To clarify here, I’m not proposing a reduction in kindness or to be more callous towards the obese, I’m simply purporting that kindness can be misplaced and sometimes rational compassion is what is needed. I am well aware of the causal link between poor mental health and binge eating disorder (BED) and I am not negating the severity of the struggle which some people deal with day to day. However, please step back and realise that pretending that there is nothing wrong with being obese is extremely harmful to the people who hear this message.
This is different from body shaming! As someone who actively works towards counteracting the societal problem of obesity I can tell you that making obesity a part of your identity is not a good thing — this is, inevitably, what this movement will lead to. The glorification of obesity is the antithesis of everything I promote and work toward, and devalues the work which perspicacious and conscientious people do to combat this!
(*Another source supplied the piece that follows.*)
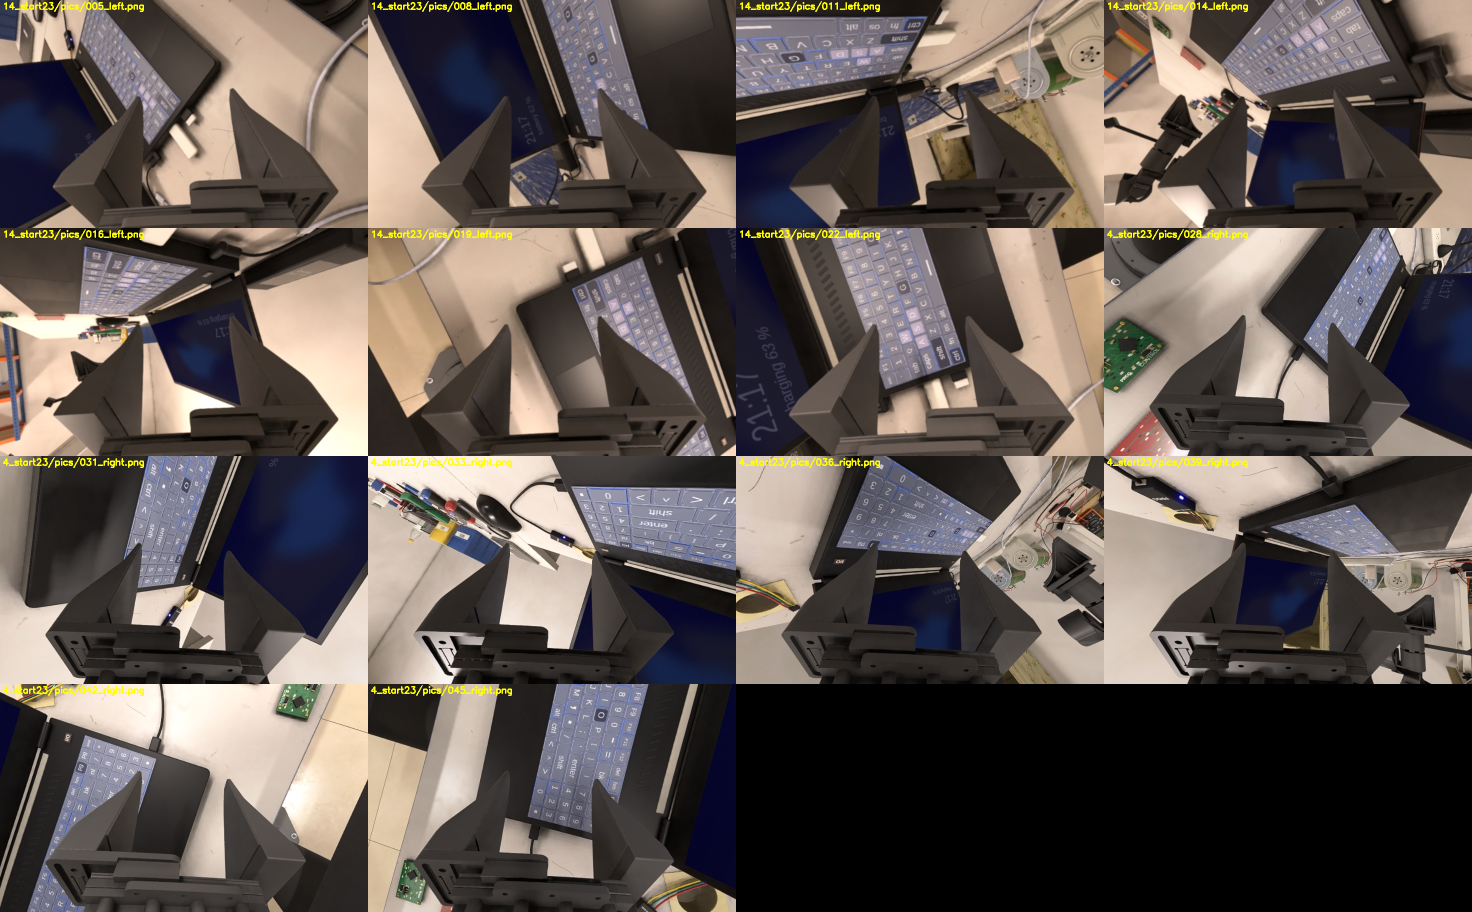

It encourages people — woman in particular — to embrace their obesity as part of their identity and to be proud of it. I’m almost certain that this movement is done with the intention of rectitude, however I feel they have diagnosed the problem correctly, but have implemented the wrong treatment. The real problem then follows, now that people have taken on obesity as an identity it becomes offensive to talk about it honestly and here in lies the problem! This is an effective way to sweep the problem of obesity under the rug which I am unwilling to do. Whilst I absolutely see the benefits, and encourage the proliferation, of promoting a culture of positive body image, I refuse to cede conversational territory to this movement in fear of being deemed offensive.
Obesity is responsible for far more societal problems than the unrealistic standards the fashion industry sets for woman. This is not the way to instil the values of positive body image. We look at the facts, we embrace what’s been demonstrated to work, and we implement the plan which has the highest potential of success.